Methods and attributes

For a complete list of methods and attributes available for the objects returned by open_dataset, please see Dataset. Here, a subset of stable and commonly used methods and attributes are described in more detail.

Warning

All methods and attributes will take into account any subsetting, selecting, or combining used to construct the final dataset, with the exception of statistics, which will return the values of the first dataset encountered. See Statistics for more details.

Methods

__len__()

The number of rows (dates) in the dataset.

__getitem__(key)

Access the dataset’s data values. With a few exceptions, the package supports the same indexing and slicing as NumPy. The following examples are valid:

ds[0]
ds[-1]
ds[0:10]
ds[0:10:2]
ds[0, 1, :]

The data returned is a NumPy array. Please note that Zarr will load the entire dataset into memory if you use a syntax like ds[:].

metadata()

Returns the dataset’s metadata.

provenance()

Returns the dataset’s provenance information.

source(index)

For debugging. Given the index of a variable, this will return from which Zarr store it will be loaded. This is useful for debugging combining datasets with join.

tree()

For debugging. Returns the dataset’s internal tree structure.

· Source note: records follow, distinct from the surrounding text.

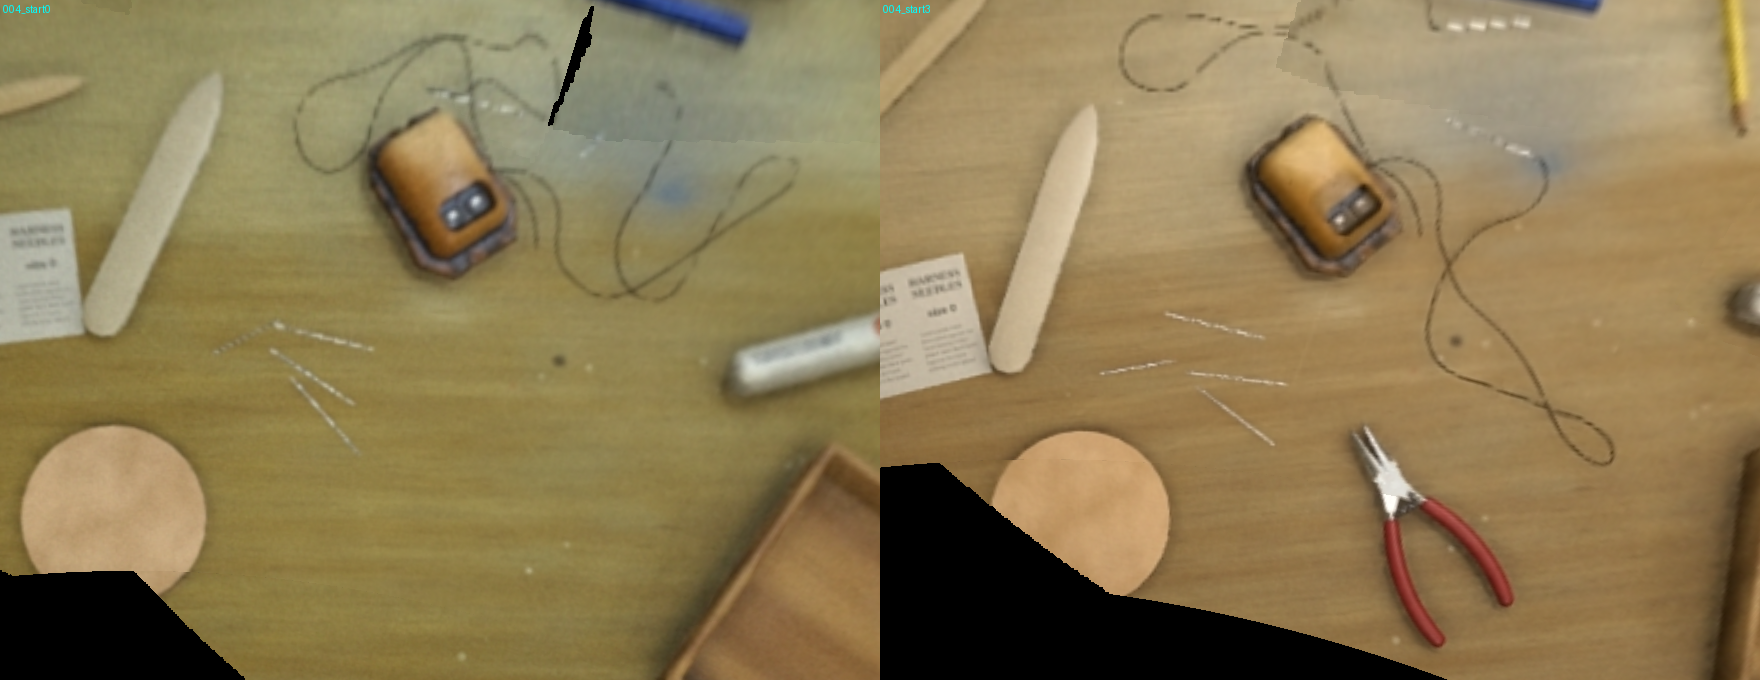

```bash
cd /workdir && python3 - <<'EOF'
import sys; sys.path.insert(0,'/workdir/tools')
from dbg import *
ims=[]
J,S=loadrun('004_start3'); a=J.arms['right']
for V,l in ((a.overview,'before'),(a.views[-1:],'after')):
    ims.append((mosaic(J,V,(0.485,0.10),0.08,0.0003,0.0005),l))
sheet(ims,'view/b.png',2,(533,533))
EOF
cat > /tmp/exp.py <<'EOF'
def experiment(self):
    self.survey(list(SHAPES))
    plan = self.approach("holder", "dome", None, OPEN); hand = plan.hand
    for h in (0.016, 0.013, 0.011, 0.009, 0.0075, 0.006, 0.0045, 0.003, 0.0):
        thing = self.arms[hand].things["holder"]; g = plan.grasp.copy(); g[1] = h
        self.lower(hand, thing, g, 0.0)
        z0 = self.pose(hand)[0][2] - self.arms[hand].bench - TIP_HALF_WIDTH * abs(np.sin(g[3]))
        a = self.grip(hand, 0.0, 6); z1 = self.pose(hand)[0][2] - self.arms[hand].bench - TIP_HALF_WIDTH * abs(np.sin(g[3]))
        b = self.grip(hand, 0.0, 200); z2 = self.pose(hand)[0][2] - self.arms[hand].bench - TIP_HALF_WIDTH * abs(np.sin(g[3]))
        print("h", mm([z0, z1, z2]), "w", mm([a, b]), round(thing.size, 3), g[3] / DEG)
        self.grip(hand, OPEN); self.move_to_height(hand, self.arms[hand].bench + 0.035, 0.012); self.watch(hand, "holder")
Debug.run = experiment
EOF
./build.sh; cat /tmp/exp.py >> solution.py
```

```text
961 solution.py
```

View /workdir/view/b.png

statistics_tendencies(delta):

Statistics tendencies are statistics of the difference between two dates, typically over 1h, 3h, 6h, 12h and 24h, depending on the underlying frequency of the dataset. The delta is given in hours, or as a datetime.timedelta. See statistics: below for the format of the returned information.

Attributes

shape:

A tuple of the dataset’s dimensions.

field_shape:

The original shape of a single field, either 1D or 2D. When building datasets, the fields are flattened to 1D.

dtype:

The dataset’s NumPy data type.

dates:

The dataset’s dates, as a NumPy vector of datetime64 objects.

frequency:

The dataset’s frequency (i.e., the delta between two consecutive dates) in hours.

latitudes:

The dataset’s latitudes as a NumPy vector.

longitudes:

The dataset’s longitudes as a NumPy vector.

statistics:

The dataset’s statistics. This is a dictionary with the following entries:

{
    "mean": ...,
    "stdev": ...,
    "minimum": ...,
    "maximum": ...,
}

Each entry is a NumPy vector with the same length as the number of variables, each element corresponding to a variable. You can therefore use it like:

values = ds[0]
normalised = (values - dataset.statistics["mean"]) / dataset.statistics["stdev"]

Use the name_to_index attribute to map variable names to indices.

resolution:

The dataset’s resolution.

name_to_index:

A dictionary mapping variable names to their indices.

print(dataset.name_to_index["2t"])
variables:

A list of the dataset’s variable names, in the order they appear in the dataset.

missing:

The set of indices of the missing dates.

grids:

A tuple of the number of grid points for each dataset that is combined with the grids method.